PKK leader Abdullah Öcalan, who was captured and imprisonment in 1999, disagrees with Demirtaş. Öcalan said to visiting Kurdish politicians on Imrali island, where he is serving a life sentence, “We can agree with Erdoğan on his desired presidential system”, daily Milliyet reported in February 2013 in its scoop of printing the notes of the meeting.
This seems to reflect the mindset of many in the Kurdish movement that is dominated by the KCK (Group of Communities in Kurdistan), an umbrella organization of leftist Kurds that acts as the urban wing of the PKK. They probably wouldn’t mind that Turkey turns into a more authoritarian regime as this could work in their favor in convincing more Kurds that they should campaign for autonomy. Besides that they are against liberal democracy as KCK states in its documents. Turkish analyst Taha Akyol pointed out that the structure of the KCK is ‘not democratic but totalitarian’. “In the constitution it has published under the name “KCK Convention,” it openly rejects the idea of “Western democracy” and instead favors “communal democracy,” of a kind that considers individual freedoms to be degenerate. It is essentially a totalitarian system that is a mixture of forms like the Stalin-type “people’s democracy” or Gaddafi-style “communities” models.”

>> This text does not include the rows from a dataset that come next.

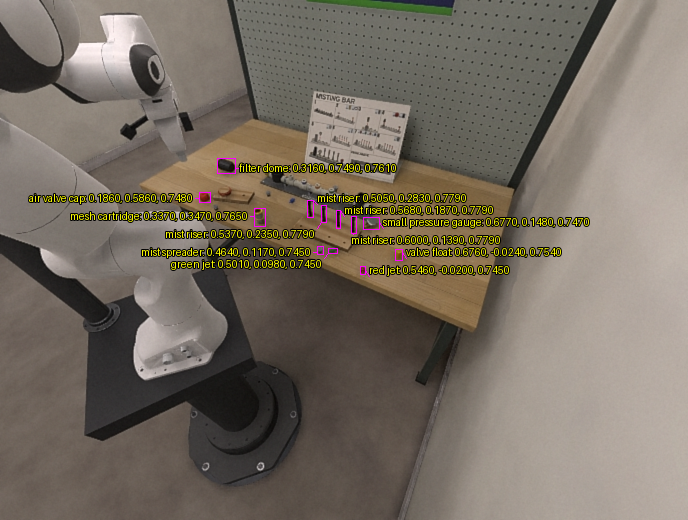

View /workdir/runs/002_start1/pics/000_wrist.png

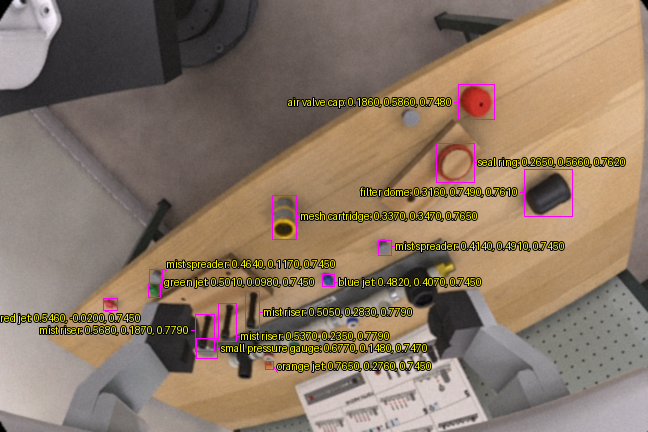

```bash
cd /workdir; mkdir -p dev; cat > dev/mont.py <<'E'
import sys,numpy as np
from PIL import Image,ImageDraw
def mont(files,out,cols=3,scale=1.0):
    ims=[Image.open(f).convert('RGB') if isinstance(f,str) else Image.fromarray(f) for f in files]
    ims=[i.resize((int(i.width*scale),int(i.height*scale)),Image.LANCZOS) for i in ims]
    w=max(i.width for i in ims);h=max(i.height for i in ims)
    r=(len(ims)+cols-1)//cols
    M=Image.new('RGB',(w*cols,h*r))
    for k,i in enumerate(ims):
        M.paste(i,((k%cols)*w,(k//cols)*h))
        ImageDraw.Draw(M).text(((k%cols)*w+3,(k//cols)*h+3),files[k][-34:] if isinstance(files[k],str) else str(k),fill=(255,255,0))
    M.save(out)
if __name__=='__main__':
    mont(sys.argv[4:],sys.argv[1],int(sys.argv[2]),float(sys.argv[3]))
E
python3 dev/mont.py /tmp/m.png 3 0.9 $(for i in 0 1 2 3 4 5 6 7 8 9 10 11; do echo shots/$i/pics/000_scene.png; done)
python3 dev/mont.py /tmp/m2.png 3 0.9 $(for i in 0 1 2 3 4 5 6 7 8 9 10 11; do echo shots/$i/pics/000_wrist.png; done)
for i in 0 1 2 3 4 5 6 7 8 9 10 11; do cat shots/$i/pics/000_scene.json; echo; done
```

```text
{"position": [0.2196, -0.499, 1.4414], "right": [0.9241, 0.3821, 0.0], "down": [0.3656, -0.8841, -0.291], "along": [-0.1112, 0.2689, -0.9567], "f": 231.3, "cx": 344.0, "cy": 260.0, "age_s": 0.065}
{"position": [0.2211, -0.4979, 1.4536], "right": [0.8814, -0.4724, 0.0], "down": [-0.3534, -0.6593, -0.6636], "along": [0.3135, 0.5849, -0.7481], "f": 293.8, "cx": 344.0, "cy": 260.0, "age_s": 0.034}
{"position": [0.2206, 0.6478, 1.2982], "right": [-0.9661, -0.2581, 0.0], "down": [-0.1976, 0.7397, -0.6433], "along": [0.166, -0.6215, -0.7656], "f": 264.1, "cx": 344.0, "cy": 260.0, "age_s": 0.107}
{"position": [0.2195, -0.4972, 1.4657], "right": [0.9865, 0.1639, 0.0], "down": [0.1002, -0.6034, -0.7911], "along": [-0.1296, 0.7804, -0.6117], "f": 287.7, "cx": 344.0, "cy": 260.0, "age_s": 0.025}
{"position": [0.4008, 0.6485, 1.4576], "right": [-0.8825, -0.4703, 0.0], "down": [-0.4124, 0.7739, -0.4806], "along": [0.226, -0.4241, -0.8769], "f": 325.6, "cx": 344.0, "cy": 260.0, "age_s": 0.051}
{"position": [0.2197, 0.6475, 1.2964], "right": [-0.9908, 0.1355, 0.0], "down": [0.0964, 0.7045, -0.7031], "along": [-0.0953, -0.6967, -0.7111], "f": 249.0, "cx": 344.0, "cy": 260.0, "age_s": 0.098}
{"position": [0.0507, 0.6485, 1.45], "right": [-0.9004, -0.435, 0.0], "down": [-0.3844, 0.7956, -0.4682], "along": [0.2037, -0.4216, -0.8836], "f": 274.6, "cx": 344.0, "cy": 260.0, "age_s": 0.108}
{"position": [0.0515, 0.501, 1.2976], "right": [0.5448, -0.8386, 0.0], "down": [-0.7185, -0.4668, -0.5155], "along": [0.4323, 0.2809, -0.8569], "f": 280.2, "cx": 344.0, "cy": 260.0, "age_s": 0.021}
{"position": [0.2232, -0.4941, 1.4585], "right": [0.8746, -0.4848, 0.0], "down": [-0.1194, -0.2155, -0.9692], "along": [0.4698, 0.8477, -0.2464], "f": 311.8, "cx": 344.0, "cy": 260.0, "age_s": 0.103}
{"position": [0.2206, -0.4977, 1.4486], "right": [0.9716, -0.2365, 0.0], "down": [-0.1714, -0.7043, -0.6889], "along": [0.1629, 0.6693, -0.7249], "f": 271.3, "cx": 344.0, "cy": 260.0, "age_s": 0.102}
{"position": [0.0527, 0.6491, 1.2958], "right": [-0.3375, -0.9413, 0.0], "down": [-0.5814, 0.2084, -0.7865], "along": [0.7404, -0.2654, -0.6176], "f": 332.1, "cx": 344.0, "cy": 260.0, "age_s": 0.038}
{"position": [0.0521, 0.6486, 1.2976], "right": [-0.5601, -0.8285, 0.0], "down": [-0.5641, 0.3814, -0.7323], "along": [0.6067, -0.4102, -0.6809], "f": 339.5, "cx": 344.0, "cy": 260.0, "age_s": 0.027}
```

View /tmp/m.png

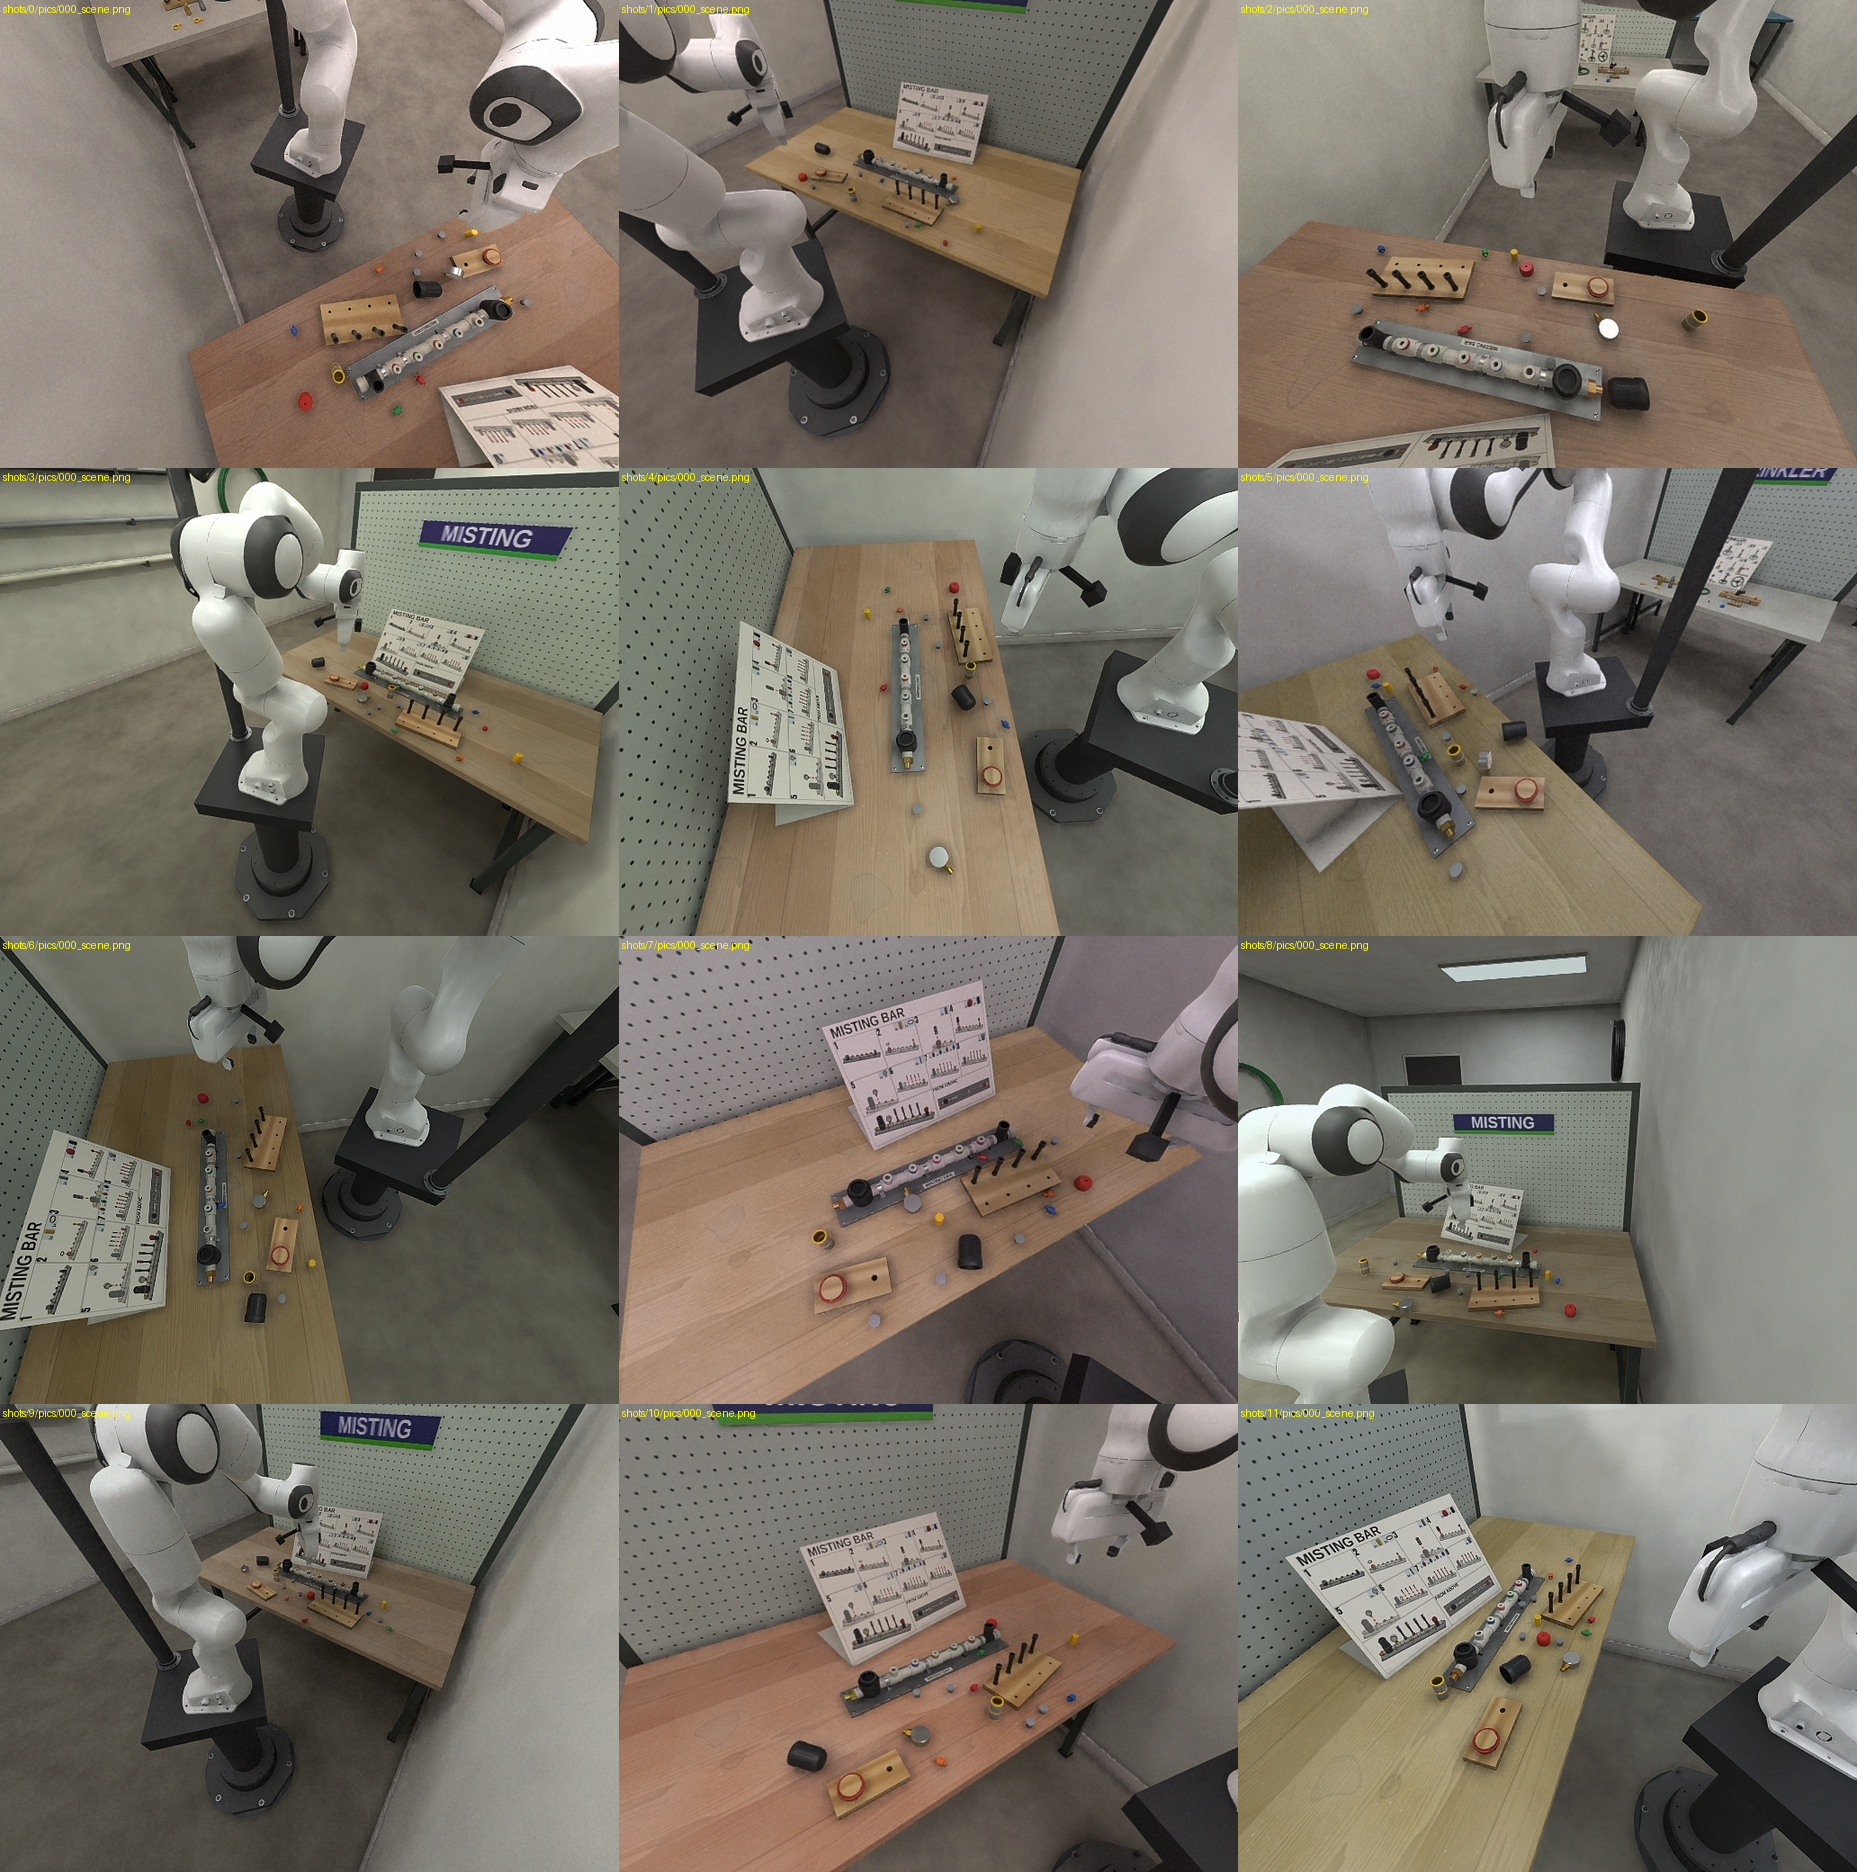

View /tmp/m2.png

Although the pro Kurdish HDP is faced with this powerful coalition of PKK and AKP it was unlikely that they would succeed in pushing Kurdish politics again under the election threshold. Why would the Kurds who traditionally vote for ethnic Kurdish parties – 6 percent – turn their backs on the HDP? Because of the AKP propaganda and their renewed war on the ‘terrorist PKK’? What about the 7 percent extra who voted for HDP? One percent were young, new left voters in cities, who participated in or were sympathetic to the Gezi park protests in 2013 against the Erdoğan government. The other six percent were conservative Kurds who voted AKP in previous elections, but were angry that Erdoğan refused for a long time to help the Syrian Kurds in Kobani in their struggle against extremist Islamic State, and their impression that Erdoğan has never been serious about the off-and-on again peace talks to end the three-decades long insurgency.
Look at the results in the 12 mainly Kurdish provinces of Turkey during the June 7 election where the HDP won: Tunceli (60.91), Diyarbakır (79.06), Mardin (73.26), Batman (72.58), Siirt (65.81), Bitlis (60.36), Şırnak (85.36), Hakkari (86.4), Van (74.82), Muş (71.32), Ağrı (78.22), and Kars (44 percent). In all those provinces the Turkish army has killed hundreds of Kurdish militants in the previous months . Erdoğan and his media tried to convince the voters to give his party an absolute majority in parliament again on November 1 to form a strong and stable government to ‘kill all the terrorists’. Many Kurds however saw this flared up ‘war on terror’ mainly as a political ploy to get more votes. Two horrendous suicide attacks in Ankara on Saturday October 10, that targeted leftist Kurds and Turks, and killed nearly one hundred people was seen by anti government activists as well as pro AKP politicians and media as a provocation to influence the outcome of the elections in one way or the other. The voters will ultimately decide who’s narrative to reward. The AKP which says Turkey need a strong one-party government to fight against terrorism and chaos. Or the opposition parties who say that the AKP should lose votes to make sure that democracy survives.